Please use spam flags responsibly. Spam flags can have severe consequences on a user without any moderator action. Don't just spam spam flags, look at the user's activity. If they're engaged in frequent borderline spamming, flag for moderator review and say what you found, rather than dropping the hammer on a user who might be a useful contributor that failed to add a disclaimer of affiliation.

Flags are there to help you help the moderators help us all. Please use them appropriately!


So, recently I've been experimenting with using the Data Explorer to find posts of... actionably low quality, shall we say. After trying a lot of badly-constructed queries with somewhat mixed results, the most recent attempt seems to have been rather effective:

Seek and Destroy: Spam spam URLs spam baked beans and spam

A list of almost 500 users that are suspicious.
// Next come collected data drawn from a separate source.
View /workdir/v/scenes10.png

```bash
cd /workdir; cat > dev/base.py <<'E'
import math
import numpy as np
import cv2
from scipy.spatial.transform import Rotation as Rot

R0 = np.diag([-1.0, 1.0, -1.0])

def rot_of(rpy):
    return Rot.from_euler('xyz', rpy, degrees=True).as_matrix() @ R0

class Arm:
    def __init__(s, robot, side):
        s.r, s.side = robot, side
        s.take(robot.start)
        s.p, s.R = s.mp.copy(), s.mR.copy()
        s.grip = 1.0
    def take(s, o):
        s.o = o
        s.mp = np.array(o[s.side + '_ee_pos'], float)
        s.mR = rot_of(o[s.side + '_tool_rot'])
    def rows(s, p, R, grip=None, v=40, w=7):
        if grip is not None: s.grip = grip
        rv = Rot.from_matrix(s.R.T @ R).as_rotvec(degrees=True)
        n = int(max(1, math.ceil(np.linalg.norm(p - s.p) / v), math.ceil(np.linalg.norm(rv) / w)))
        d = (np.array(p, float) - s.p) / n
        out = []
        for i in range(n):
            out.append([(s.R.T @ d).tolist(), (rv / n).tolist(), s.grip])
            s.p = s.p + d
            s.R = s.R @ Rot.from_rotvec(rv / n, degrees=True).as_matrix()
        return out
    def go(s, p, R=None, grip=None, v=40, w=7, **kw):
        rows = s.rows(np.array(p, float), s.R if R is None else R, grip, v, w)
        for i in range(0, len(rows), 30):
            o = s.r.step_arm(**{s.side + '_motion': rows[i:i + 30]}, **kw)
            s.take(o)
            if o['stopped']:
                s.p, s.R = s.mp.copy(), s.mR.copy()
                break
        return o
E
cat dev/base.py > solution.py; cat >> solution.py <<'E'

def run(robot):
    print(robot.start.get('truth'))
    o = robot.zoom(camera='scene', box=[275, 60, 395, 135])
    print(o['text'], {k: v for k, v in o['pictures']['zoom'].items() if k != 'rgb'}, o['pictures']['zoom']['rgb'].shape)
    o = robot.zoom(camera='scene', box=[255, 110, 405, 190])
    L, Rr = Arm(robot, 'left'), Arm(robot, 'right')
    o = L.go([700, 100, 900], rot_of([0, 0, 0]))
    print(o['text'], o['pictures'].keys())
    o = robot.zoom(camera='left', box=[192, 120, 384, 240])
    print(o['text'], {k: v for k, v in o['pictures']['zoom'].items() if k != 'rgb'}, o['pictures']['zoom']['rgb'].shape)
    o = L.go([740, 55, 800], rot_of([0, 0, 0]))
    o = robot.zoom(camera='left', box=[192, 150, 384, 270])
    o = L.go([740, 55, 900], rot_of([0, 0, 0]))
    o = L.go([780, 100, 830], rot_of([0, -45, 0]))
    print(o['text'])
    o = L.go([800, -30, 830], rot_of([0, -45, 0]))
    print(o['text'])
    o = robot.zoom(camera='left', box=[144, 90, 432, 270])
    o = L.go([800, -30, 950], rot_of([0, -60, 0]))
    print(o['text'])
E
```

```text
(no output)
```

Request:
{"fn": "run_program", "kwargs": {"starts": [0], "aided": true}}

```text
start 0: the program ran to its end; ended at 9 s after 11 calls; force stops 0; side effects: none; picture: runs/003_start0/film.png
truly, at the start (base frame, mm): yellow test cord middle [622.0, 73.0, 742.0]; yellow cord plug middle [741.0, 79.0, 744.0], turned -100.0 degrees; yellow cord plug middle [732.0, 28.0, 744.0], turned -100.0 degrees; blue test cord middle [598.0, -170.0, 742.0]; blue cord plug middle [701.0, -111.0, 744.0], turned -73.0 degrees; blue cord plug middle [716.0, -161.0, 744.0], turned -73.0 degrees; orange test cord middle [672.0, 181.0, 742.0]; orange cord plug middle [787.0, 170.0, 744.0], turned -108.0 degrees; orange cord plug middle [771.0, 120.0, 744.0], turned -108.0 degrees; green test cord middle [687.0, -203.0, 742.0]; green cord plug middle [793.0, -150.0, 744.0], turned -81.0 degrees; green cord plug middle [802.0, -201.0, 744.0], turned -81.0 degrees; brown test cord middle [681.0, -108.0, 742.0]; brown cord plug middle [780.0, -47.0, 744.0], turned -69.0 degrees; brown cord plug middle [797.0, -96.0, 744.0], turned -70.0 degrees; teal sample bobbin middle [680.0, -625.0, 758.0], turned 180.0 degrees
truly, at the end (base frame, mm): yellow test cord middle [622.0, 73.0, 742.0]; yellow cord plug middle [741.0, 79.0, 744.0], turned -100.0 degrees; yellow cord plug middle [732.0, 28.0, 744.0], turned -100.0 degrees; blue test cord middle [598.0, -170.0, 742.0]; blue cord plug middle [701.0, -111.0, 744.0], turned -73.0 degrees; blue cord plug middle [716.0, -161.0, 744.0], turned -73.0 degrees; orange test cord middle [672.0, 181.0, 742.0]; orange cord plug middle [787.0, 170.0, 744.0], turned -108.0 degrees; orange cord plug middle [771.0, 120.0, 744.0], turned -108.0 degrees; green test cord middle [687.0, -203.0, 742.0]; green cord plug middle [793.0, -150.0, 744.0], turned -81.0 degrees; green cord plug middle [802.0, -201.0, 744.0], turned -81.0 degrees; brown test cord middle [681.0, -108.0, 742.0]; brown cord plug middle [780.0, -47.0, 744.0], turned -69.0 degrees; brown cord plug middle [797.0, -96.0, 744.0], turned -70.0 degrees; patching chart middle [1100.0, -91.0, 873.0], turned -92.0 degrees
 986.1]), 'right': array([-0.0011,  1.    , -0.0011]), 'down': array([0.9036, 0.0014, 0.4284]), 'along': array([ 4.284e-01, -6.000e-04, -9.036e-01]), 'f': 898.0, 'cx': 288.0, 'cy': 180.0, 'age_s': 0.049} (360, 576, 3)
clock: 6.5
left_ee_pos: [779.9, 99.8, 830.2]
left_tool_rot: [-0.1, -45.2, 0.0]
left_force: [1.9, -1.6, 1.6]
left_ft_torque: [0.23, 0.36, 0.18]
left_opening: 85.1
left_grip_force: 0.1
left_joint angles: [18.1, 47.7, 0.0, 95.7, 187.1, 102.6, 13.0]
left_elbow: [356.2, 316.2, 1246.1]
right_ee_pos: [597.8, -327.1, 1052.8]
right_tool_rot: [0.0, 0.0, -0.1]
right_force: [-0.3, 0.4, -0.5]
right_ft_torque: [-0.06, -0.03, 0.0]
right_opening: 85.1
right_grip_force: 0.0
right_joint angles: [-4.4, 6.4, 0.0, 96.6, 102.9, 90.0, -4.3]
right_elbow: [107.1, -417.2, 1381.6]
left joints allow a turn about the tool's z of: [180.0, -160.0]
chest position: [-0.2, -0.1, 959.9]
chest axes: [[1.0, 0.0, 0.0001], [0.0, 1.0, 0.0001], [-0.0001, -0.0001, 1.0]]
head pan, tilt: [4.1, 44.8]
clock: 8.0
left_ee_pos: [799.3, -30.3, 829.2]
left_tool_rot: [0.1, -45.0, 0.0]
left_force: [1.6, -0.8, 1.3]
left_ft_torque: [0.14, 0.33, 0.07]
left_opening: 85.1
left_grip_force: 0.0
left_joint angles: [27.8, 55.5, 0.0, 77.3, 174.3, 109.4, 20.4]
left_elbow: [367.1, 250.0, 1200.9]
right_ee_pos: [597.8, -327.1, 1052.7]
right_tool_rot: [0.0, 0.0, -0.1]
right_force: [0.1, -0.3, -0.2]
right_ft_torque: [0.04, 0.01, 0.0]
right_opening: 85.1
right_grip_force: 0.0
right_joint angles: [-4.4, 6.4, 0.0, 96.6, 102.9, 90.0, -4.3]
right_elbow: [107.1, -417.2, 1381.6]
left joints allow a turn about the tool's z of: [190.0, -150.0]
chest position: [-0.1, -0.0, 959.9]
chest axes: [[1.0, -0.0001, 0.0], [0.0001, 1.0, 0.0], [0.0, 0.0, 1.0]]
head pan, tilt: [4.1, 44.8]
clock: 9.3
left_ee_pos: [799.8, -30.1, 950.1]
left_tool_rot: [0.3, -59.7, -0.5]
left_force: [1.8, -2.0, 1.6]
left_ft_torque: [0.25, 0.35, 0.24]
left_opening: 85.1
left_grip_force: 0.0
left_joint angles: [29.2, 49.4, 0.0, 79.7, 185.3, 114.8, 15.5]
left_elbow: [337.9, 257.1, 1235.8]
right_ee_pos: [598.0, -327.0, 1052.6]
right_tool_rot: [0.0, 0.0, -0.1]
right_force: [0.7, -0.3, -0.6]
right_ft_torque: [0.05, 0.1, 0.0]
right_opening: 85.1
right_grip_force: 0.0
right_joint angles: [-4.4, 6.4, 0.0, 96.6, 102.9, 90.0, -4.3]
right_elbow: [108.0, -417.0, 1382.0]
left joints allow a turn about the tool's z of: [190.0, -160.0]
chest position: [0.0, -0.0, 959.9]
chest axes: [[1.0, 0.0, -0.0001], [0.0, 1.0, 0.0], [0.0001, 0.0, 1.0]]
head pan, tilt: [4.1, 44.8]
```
Certainly not all are spamming--but after looking at a few selected arbitrarily from the list, I'd wager that very, very few are unambiguously non-spam.

To give you an idea, one of the first users I looked at had a grand total of 17 answers all promoting the same site, with little to no other content in the answer. I left a comment to that effect, flagged an answer for moderator attention with the same explanation, then spam-flagged a few others for good measure. The user account has since been gloriously destroyed with righteous vengeance.

There are a few clearly legitimate users like this one who seem to merely have a habit of giving relevant links as answers with perhaps less detail than would be ideal; but most others I saw were promoting a single site/product/&c., with no disclosure of affiliation.

And lest you think that the example I mentioned of 17 spam answers was just an outlier, here's an account with 39 answers the smoking ruins of what used to be a spam account--good work, everyone! I've glanced at a half-dozen of them and all have been blatantly promoting one of two products.

Is this worth dealing with? I don't think I have the stomach to go through more than a few of these.


Edit: Some other folks have stepped up to improve or expand upon my (quick and dirty) query, which is pretty awesome! Check the most recent queries list to see what people have been up to.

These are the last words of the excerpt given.